Dismantling Elephant Poaching in Lower Zambezi

Protect the Environment Fund
June 16, 2016

African Wildlife Foundation

Despite being home to one of the largest elephant populations in Africa, the Lower Zambezi ecosystem had not been experiencing significant elephant poaching.

Poaching to supply the illicit ivory trade had largely been concentrated in Central and East Africa rather than this landscape, which spans Zambia, Mozambique and Zimbabwe. Now, however, “that wave of poaching seems to be migrating south,” says Ian Stevenson.

As CEO of Conservation Lower Zambezi, a conservation group that operates in Zambia’s Lower Zambezi National Park and the surrounding game management areas, Stevenson has witnessed firsthand how elephant poaching has changed in the past few years. “2013 was our lowest elephant poaching year in our recorded history. 2015, on the other hand, saw a marked increase, with elephant poaching higher than it has been in years,” he explains. “The poaching has become more professional and sophisticated, with organized criminal syndicates at play, rather than subsistence poaching.”

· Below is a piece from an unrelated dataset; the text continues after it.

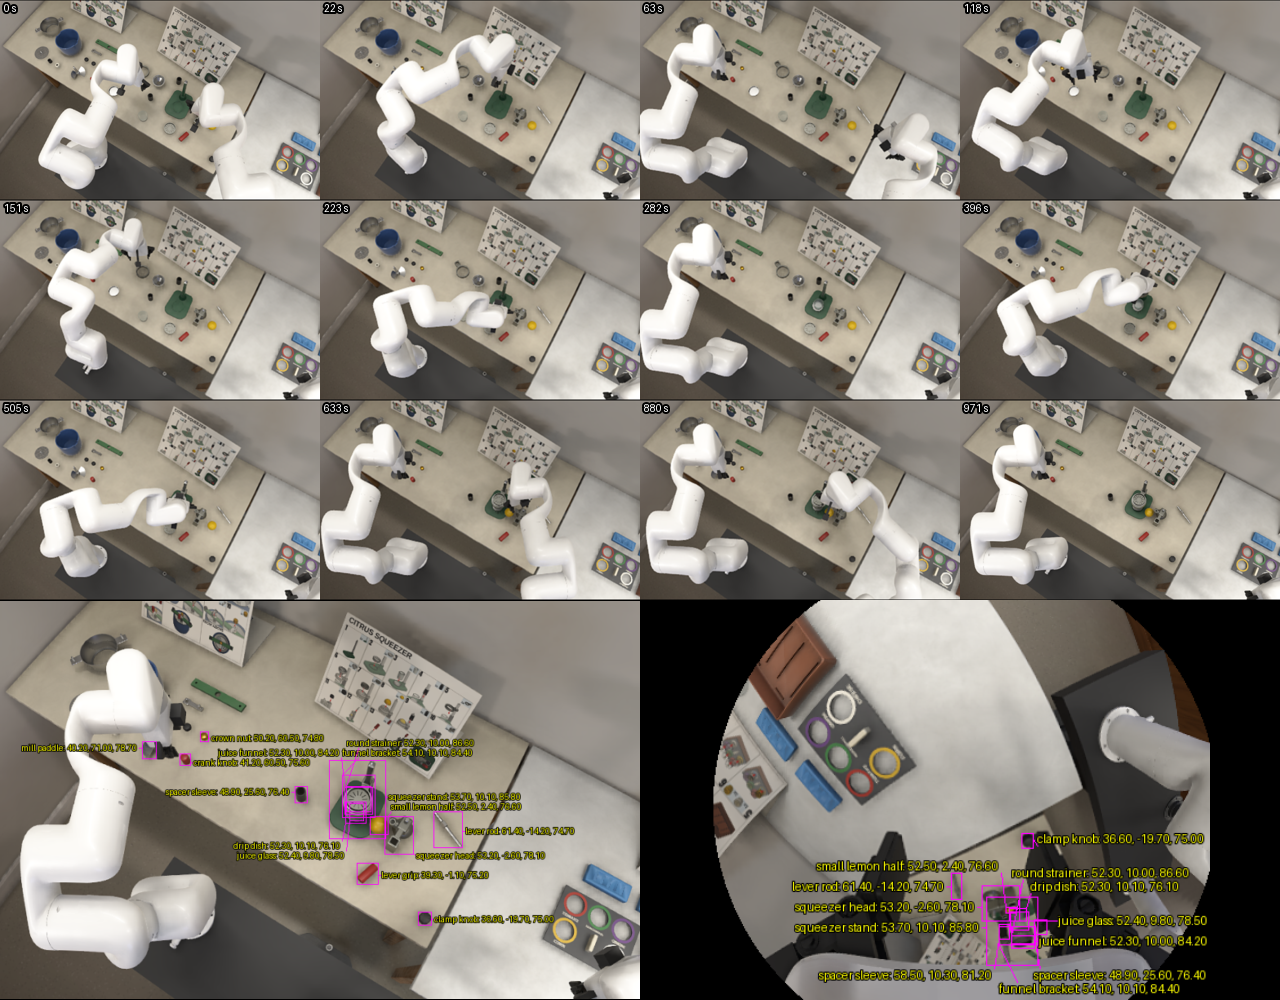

AWF has been providing Urgent Response Fund grants to CLZ to help combat this increase in professional poaching, supplementing CLZ’s work with Zambia Wildlife Authority (ZAWA) and with village game scouts. These game scouts and ZAWA officers were able to arrest three suspects, destroy 11 poachers’ camps and recover two firearms and 23 rounds of ammunition in a single quarter. We also helped CLZ purchase four specialized handheld GPS and data collection PDA units. These units allow rangers and game scouts to record the locations of illegal activity, such as poachers’ camps and ecological data, which will better inform where patrols should be undertaken.

More Bang for the Buck
While wildlife protection remains a core of CLZ’s work inside Lower Zambezi National Park, human–wildlife conflict remains a concern in the game management areas outside the park. Here, too, AWF support is helping.

“Thanks to AWF, we are trialing two pepper paintball guns that scouts can fire in the direction of elephants and divert them away from people’s crops,” explains Stevenson. “It hopefully will be more effective and also safer for game scouts than some of the other methods of mitigating human–elephant conflict.”

AWF began funding CLZ in 2013. Its Urgent Response Fund grants have provided what Stevenson notes is a significant contribution to CLZ’s budget. “We only have a few organizations that fund us to the extent that AWF does—you are definitely one of our key funders,” he observes.

“CLZ is a solid, well-known organization that has been working in the lower Zambezi for over 20 years. We have quite a bit of influence in the landscape,” Stevenson adds. “I believe AWF gets more bang for its buck by supporting an organization like us than doing one-off projects in the area.”

And, while elephant poaching has been increasing, CLZ’s CEO says the outlook remains positive in this landscape. “Elephant poaching is still among the lowest in Zambia because of the protection supplied by us, with support from AWF. We have quite a healthy elephant population here still,” he concludes.